Hijack on Apple TV+: Is there an Idris Elba on the plane? (critical)
Chiseled suspense and good ideas punctuate this hostage-taking in real time, in an Airbus flying to London. The only problem: Idris Elba is struggling to find his seat.
Ladies and gentlemen, welcome aboard this flight to Apple TV+. Please keep your seat belt fastened, because turbulence is expected on the course of hi-jack… Big turbulence even!
The excellent English screenwriter George Kayto whom we owe Lupine on Netflix, has concocted a delightful little aerial thriller, with a pitch of formidably effective simplicity: a plane flying to London is hijacked. A group of terrorists, visibly British, managed to introduce guns on board. He took the 200 innocent passengers hostage.

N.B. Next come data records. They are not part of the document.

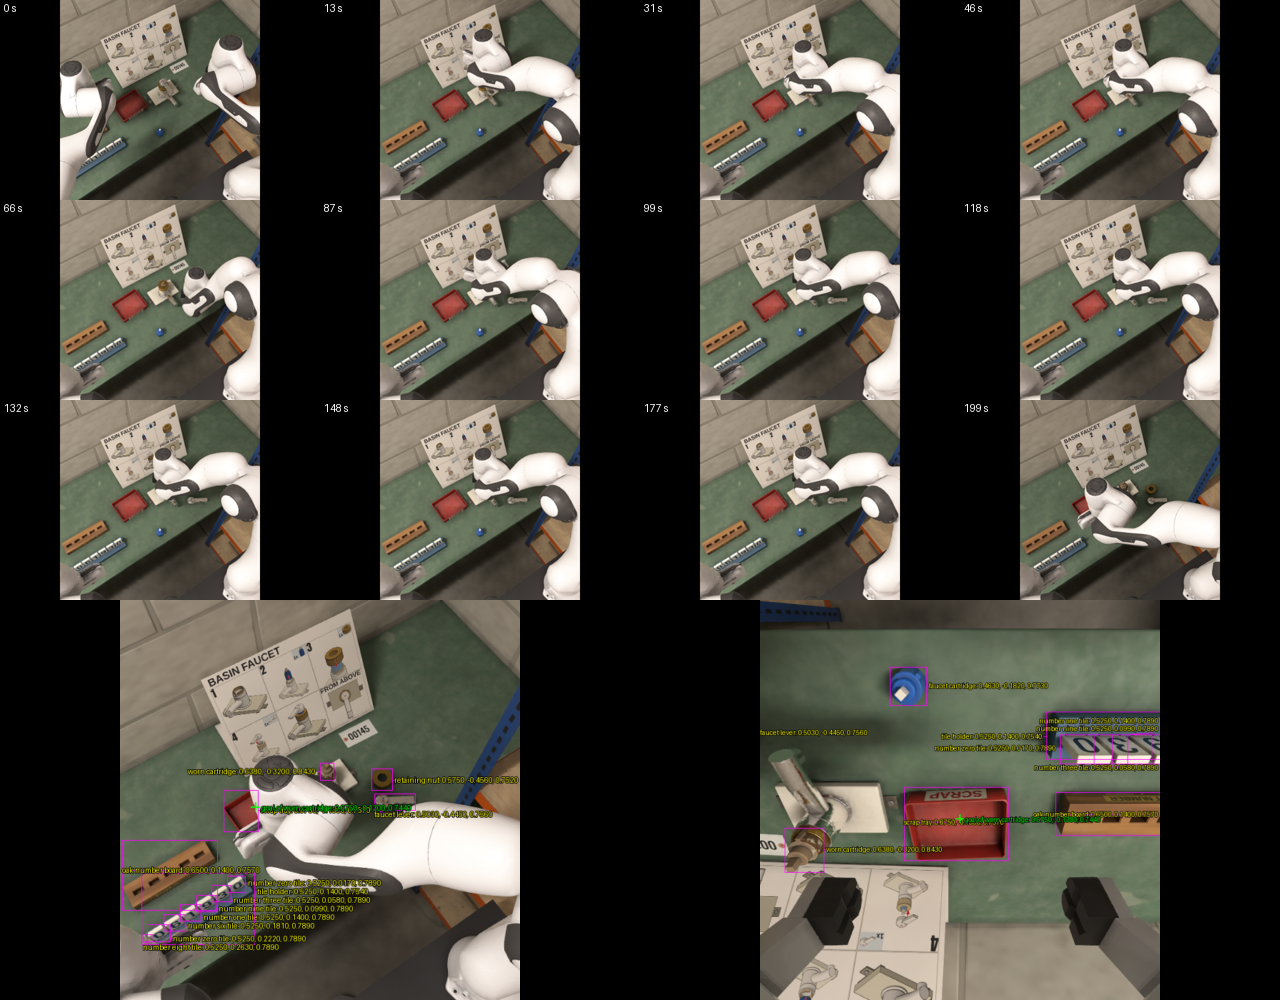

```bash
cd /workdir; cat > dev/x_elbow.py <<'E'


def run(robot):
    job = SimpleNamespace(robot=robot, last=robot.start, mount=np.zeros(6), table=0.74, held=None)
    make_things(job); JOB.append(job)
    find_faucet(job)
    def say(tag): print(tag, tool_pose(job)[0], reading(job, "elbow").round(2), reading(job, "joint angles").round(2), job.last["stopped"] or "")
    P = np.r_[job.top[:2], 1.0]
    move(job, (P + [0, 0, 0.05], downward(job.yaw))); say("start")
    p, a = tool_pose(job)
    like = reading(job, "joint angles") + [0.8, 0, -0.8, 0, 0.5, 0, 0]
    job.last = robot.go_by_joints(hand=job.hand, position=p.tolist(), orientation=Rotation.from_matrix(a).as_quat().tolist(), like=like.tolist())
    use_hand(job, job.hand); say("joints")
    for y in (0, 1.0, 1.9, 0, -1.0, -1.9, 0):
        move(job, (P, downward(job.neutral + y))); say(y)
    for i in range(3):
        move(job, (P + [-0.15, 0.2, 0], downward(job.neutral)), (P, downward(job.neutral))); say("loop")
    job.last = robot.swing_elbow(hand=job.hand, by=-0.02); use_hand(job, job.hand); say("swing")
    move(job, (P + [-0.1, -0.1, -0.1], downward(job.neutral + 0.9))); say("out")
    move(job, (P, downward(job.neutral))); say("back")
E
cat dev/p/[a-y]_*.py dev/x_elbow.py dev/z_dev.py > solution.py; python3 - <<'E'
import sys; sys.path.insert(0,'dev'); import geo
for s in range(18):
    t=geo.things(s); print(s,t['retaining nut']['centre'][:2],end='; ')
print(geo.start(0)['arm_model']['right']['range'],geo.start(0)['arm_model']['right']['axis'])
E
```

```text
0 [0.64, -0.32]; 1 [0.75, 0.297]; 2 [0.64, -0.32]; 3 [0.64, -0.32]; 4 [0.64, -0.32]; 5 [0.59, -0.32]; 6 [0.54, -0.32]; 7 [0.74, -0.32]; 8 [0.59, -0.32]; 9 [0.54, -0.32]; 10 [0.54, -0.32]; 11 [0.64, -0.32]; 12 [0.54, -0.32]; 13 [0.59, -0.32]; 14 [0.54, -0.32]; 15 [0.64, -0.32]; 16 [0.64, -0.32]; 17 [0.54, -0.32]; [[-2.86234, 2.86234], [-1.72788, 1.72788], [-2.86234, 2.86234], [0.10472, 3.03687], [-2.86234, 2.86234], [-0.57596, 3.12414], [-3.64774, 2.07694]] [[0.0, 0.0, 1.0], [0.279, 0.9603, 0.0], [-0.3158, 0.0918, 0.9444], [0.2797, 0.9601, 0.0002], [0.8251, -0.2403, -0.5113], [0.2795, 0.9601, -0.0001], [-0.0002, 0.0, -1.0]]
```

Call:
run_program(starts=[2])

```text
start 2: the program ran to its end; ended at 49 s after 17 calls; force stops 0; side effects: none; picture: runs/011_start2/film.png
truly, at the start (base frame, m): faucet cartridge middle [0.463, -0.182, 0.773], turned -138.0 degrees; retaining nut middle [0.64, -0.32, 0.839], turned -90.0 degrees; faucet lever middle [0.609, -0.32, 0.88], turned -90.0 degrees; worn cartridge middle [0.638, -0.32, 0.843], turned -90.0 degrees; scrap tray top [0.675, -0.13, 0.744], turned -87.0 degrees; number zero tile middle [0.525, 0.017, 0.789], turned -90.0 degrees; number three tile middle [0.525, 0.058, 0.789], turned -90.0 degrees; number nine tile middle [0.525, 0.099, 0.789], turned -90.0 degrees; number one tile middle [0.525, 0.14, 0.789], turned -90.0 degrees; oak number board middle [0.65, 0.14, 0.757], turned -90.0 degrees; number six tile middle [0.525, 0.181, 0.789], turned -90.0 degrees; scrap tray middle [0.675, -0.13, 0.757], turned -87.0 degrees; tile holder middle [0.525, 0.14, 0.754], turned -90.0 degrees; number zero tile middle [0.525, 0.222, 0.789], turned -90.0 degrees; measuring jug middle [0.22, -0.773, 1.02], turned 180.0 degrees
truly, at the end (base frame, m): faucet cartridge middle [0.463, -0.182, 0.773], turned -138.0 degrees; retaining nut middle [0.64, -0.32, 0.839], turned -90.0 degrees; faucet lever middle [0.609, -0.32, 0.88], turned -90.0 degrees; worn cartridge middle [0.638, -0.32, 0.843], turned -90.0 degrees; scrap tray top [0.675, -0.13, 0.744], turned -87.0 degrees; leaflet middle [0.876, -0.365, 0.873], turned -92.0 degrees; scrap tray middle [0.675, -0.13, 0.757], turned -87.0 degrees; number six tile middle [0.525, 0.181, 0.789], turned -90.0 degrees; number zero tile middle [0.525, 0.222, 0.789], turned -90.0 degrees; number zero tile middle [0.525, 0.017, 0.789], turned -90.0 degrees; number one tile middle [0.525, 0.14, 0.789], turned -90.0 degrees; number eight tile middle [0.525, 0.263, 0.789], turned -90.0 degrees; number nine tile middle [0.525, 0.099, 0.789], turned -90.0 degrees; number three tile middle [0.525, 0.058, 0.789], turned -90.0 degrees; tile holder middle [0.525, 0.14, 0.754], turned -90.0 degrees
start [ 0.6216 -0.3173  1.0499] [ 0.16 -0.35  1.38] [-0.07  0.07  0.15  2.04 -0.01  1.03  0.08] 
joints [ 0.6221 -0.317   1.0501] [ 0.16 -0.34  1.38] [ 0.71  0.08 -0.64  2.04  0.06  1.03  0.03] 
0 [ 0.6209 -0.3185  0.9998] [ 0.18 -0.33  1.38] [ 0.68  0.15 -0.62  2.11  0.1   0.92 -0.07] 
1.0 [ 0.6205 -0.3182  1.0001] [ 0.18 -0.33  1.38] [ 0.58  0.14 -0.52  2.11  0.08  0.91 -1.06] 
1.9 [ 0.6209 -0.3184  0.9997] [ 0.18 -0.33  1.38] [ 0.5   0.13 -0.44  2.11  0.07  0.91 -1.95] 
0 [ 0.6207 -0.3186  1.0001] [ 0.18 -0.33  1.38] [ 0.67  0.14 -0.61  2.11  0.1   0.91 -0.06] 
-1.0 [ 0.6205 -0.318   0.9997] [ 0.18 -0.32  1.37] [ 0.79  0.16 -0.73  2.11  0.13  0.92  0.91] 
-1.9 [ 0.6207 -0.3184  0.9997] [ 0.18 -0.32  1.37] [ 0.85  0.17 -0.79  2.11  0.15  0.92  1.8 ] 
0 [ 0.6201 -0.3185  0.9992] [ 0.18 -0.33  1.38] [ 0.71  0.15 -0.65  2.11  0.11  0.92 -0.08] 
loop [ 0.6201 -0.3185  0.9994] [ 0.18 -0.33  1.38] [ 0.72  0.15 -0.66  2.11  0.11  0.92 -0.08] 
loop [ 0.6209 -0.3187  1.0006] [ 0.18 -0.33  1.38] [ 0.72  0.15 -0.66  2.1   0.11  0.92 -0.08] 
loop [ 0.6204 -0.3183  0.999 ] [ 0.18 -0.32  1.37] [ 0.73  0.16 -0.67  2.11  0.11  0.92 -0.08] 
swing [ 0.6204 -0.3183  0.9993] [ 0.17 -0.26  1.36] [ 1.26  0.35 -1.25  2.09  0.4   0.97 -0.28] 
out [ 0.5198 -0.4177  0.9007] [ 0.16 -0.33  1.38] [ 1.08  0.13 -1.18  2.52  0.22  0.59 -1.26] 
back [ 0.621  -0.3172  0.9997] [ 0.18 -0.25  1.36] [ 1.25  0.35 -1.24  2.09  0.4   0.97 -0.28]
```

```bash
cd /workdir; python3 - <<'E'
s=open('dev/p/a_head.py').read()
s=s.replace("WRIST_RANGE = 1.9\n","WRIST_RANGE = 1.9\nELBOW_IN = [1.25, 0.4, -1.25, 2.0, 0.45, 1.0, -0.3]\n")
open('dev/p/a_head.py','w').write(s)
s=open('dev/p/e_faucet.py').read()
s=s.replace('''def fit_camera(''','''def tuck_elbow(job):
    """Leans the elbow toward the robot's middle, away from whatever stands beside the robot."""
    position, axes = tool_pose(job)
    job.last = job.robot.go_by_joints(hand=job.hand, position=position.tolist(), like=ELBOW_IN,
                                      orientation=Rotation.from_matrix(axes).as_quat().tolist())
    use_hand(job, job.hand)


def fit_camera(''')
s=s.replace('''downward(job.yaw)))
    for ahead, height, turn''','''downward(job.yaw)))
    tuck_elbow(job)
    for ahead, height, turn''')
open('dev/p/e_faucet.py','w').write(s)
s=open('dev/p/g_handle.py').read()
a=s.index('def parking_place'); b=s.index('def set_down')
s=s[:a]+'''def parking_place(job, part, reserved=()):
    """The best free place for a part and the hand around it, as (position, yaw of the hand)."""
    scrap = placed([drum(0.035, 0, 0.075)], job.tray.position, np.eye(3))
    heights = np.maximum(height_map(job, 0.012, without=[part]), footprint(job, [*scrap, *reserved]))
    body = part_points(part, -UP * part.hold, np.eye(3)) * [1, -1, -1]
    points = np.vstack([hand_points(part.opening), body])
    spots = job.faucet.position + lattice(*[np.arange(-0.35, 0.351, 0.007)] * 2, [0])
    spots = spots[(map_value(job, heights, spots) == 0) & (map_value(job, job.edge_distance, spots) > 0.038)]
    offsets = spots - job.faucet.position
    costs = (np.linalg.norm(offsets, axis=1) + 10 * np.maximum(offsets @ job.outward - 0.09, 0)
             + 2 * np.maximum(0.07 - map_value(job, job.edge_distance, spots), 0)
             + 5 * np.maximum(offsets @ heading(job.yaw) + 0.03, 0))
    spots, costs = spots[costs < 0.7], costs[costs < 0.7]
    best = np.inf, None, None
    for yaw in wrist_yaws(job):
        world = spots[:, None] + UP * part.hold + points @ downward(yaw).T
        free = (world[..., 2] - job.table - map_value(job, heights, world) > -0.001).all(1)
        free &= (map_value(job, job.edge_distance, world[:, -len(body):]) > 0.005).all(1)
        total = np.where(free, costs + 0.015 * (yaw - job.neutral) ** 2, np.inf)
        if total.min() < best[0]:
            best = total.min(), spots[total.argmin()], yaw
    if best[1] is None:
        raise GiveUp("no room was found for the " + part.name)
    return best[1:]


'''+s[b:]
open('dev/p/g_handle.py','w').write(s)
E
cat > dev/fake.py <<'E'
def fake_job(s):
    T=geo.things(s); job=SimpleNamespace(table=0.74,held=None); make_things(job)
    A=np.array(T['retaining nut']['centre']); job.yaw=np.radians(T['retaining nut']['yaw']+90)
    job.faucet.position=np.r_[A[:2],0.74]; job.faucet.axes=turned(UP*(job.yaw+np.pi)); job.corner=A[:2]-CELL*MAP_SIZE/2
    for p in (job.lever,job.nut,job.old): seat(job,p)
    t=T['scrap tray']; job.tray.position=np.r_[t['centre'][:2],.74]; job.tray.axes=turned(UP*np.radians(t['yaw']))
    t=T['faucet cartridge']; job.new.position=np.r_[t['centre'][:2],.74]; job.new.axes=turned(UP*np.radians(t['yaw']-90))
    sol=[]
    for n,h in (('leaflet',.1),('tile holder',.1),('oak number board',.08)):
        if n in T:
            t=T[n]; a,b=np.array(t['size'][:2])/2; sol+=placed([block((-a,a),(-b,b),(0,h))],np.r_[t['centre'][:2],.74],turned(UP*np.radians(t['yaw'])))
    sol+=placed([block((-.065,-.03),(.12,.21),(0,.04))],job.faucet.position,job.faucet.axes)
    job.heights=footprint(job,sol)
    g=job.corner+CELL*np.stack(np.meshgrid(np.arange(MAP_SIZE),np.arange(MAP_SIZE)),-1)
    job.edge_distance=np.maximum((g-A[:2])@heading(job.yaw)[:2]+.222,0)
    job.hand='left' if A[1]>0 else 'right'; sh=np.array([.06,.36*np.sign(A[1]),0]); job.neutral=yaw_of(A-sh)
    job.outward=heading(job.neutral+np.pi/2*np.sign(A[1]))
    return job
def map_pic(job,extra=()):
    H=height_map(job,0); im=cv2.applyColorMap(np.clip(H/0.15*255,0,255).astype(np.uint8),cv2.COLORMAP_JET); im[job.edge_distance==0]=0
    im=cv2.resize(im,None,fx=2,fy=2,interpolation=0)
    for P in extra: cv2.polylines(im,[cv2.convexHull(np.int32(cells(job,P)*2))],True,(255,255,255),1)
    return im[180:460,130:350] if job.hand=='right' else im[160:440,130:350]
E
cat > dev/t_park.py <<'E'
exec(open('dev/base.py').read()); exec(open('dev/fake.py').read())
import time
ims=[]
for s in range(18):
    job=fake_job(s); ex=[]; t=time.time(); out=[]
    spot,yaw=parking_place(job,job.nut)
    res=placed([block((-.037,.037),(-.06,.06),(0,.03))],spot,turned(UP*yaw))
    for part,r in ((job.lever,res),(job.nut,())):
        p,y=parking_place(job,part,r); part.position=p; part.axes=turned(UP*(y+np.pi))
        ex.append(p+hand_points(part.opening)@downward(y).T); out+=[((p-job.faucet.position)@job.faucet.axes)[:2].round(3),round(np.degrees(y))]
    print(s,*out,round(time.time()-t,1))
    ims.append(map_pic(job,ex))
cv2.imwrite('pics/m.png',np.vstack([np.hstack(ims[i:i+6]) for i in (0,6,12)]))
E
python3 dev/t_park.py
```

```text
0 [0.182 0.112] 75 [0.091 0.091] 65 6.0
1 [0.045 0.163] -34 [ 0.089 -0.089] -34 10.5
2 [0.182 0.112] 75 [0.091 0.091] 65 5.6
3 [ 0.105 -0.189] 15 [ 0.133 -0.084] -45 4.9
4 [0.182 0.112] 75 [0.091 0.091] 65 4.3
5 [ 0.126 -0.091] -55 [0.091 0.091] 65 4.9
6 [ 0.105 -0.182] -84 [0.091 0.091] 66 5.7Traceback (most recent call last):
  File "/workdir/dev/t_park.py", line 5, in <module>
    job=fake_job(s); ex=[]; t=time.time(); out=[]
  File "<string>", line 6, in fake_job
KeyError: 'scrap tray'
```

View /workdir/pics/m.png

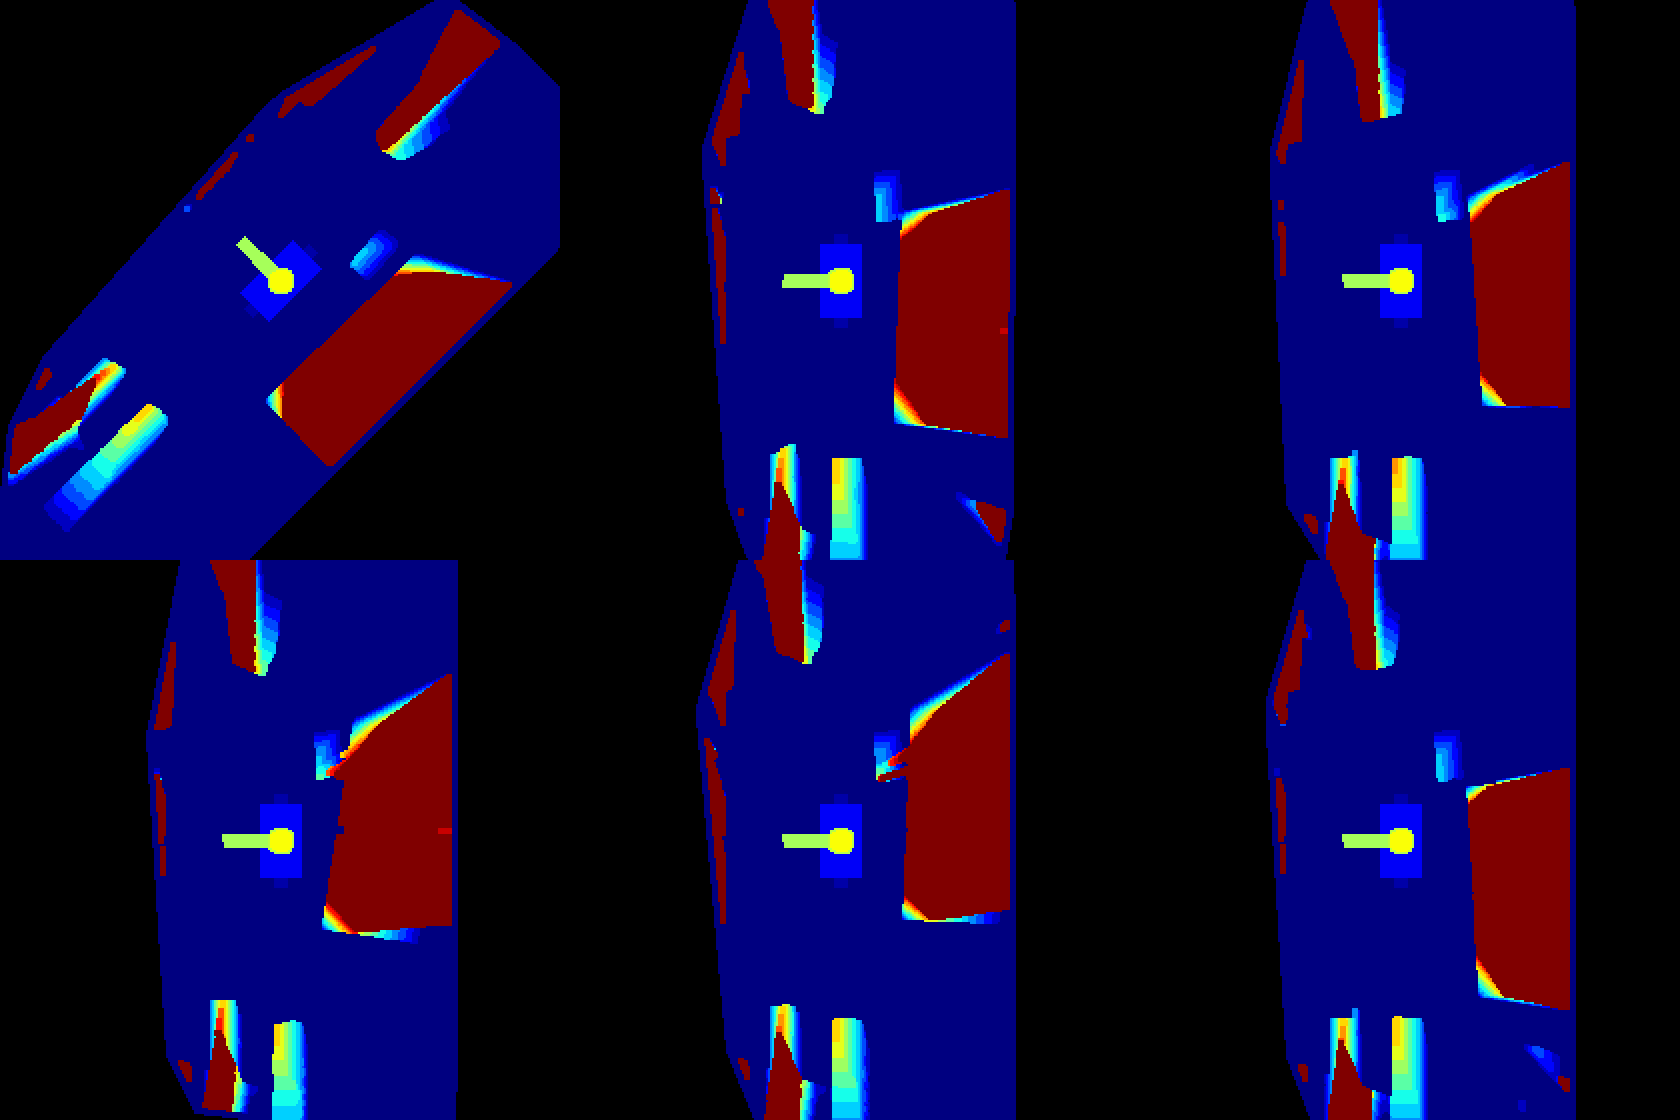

On paper, nothing that Liam Neeson or Harrison Ford can thwart… Except that hi-jack was not intended as a “Die Hard movie”. The idea is not how a hero is going to save them all by killing the bad guys one by one, with Stakhanovite composure. Here, we discuss, we negotiate, we negotiate. For the sake of realism pegged to the body. Because shooting at all costs is obviously an excessive risk-taking and that to survive this crisis, it is better to help the hijacked plane to arrive safely…
Kay and her partner Jim Field Smith had already reinvented the police investigation via the same naturalistic perspective, with their series Criminal (on Netflix) taking place in a vacuum in interrogation rooms. They play the same score to revisit the terrorist “action”. Here, the suspense is largely based on intense exchanges, drops of sweat dripping from the forehead, the pressure mounting both among the terrorists and among the hostages, to prevent the situation from degenerating at all costs. Clever, the authors thought of the hostage-taking in real time. The good idea and more, which increases the slider of stress as the 7 hour flight approaches the landing strip. Only problem, in this cabin all in half measure, Idris Elba struggling to find its place. Frankly underemployed, he whispers, calms the game, loses his charisma and ends up missing his flight. Obsessed with the desire to keep its hero very discreet, the series ultimately never manages to make him exist.
Hijack, season 1 in 7 episodes, to see on Apple TV+ from Wednesday, June 28. The series is also visible for Canal + subscribers.